Entretien avec le Pr Michel Polak*
SI LE DIABÈTE de type 1 (DT1) de l’enfant semble marginal en nombre par rapport aux 3,9 millions de diabètes de type 2 (DT2) en France, son épidémiologie n’est guère favorable. Cette maladie a considérablement augmenté : de 70 % en Europe en moins de 15 ans. Il concerne actuellement 95 000 enfants et adolescents de moins de 15 ans mais, pour 2020, on se projette à 160 000 cas. Il existe un gradient Nord-Sud : pour la France, l’incidence est intermédiaire avec 15 000 cas mais qui devraient aussi s’accroître de 65 à 70 % d’ici 2020.
Des patients plus nombreux et plus jeunes.
Les registres du DT1 ont été quelque peu délaissés ; en Aquitaine, où ils ont été poursuivis, ils montrent une élévation du nombre de nouveaux cas.
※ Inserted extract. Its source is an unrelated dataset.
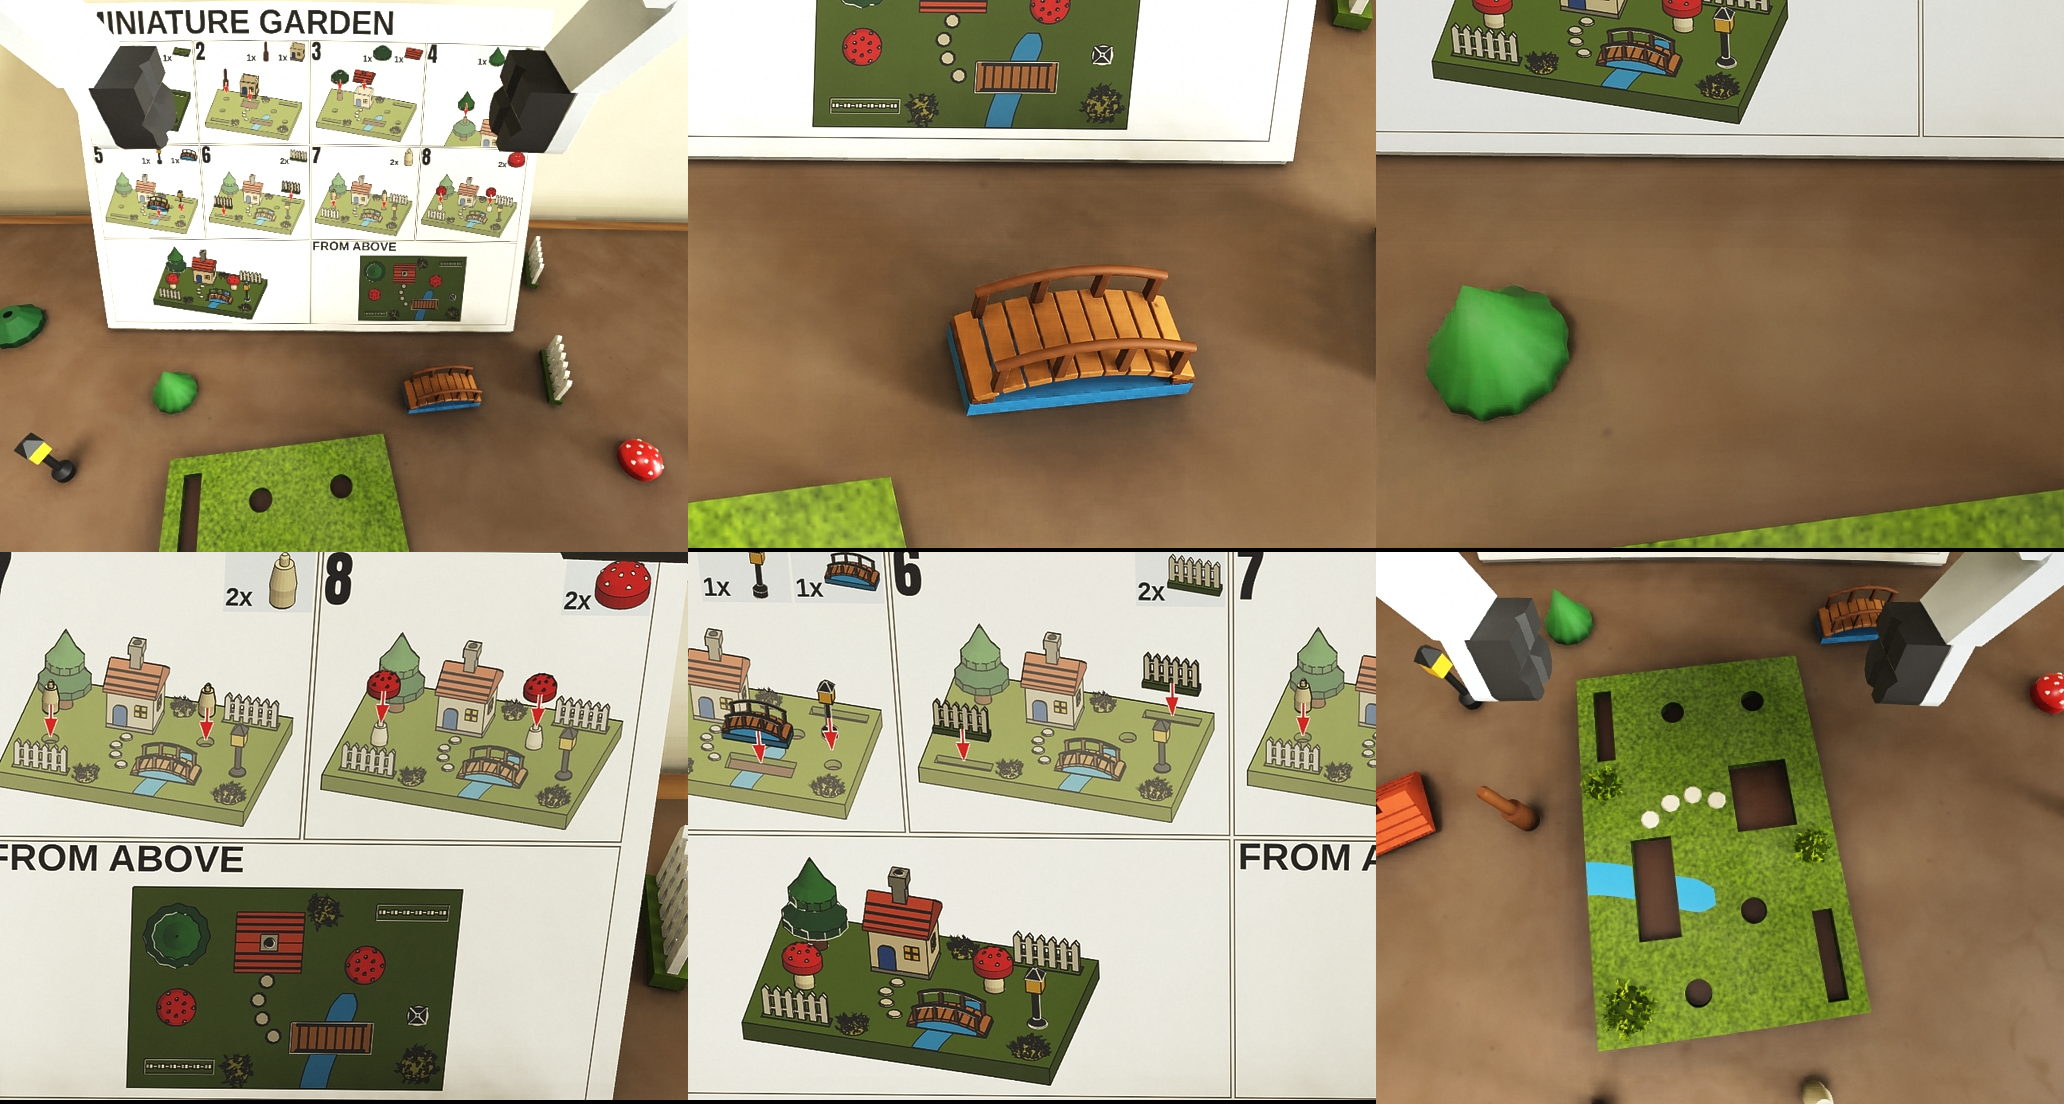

L’incidence, de 8/100 000 en 1998, est passée à 13,5/10 000 10 ans plus tard pour tourner actuellement autour de 15/16 pour 100 000. Plus préoccupant : 25 % des DT1 ont moins de 4 ans et la moyenne d’âge au diagnostic est passée de 10,5 ans pour la période 1988-1996 à 8 ans il y a 10 ans ; elle est encore probablement plus faible aujourd’hui.
Des conséquences sanitaires et sociales.
L’existence d’un diabète chez un nourrisson complique singulièrement la vie de la famille. Il faut savoir gérer les refus alimentaires, l’impact de la sieste ; l’admission en crèche est parfois difficile et le suivi d’une scolarisation ultérieure normale dépend surtout de la bonne volonté de tous les intervenants ; si l’école accepte rarement de pratiquer les injections, elle doit être capable de réaliser les glycémies capillaires et de réagir devant une hypoglycémie. La famille est confrontée dans l’immédiat au choc de l’annonce de la maladie chez un enfant très jeune, et trop souvent exposée ensuite à une certaine paupérisation, un des parents devant arrêter ou réduire son activité professionnelle pour assumer les soins à l’enfant.
Sur le plan de l’avenir médical de l’enfant, ce début précoce va faire peser les années d’hyperglycémie prépubertaires qui, même si la prise en charge en limite les conséquences, vont jouer un rôle important dans la genèse des complications au long cours.
L’allongement de la durée du suivi, ainsi que l’augmentation du nombre d’enfants, risquent de faire obstacle dans notre pays à l’application des recommandations internationales rédigées par les experts de l’ISPAD (International Society for Pediatric and Adolescent Diabetes) : les effectifs soignants n’augmentent pas parallèlement et auront des difficultés à faire face à la demande.
Pour le Pr Michel Polak (Necker, Paris), « le diabète de l’enfant est « une auberge espagnole au service d’une poupée russe » : il nécessite des compétences très variées que ce soit à l’école, à l’hôpital ou dans la famille, mais il n’est bien équilibré que lorsque tout s’emboîte parfaitement. Nous avons certes bénéficié de progrès technologiques, mais ils peuvent vite devenir très chronophages. Ils ne résument pas la prise en charge et supposent toute une organisation et éducation thérapeutique. Nous plaçons tout notre espoir dans la mobilisation des familles, des soignants, dans la meilleure compréhension des mécanismes et la préparation des thérapies du futur. Nous devons aussi sensibiliser les autorités de santé à cette augmentation importante des cas. »
* Responsable du service d’endocrinologie, gynécologie et diabétologie pédiatriques, hôpital Necker Enfants Malades à Paris.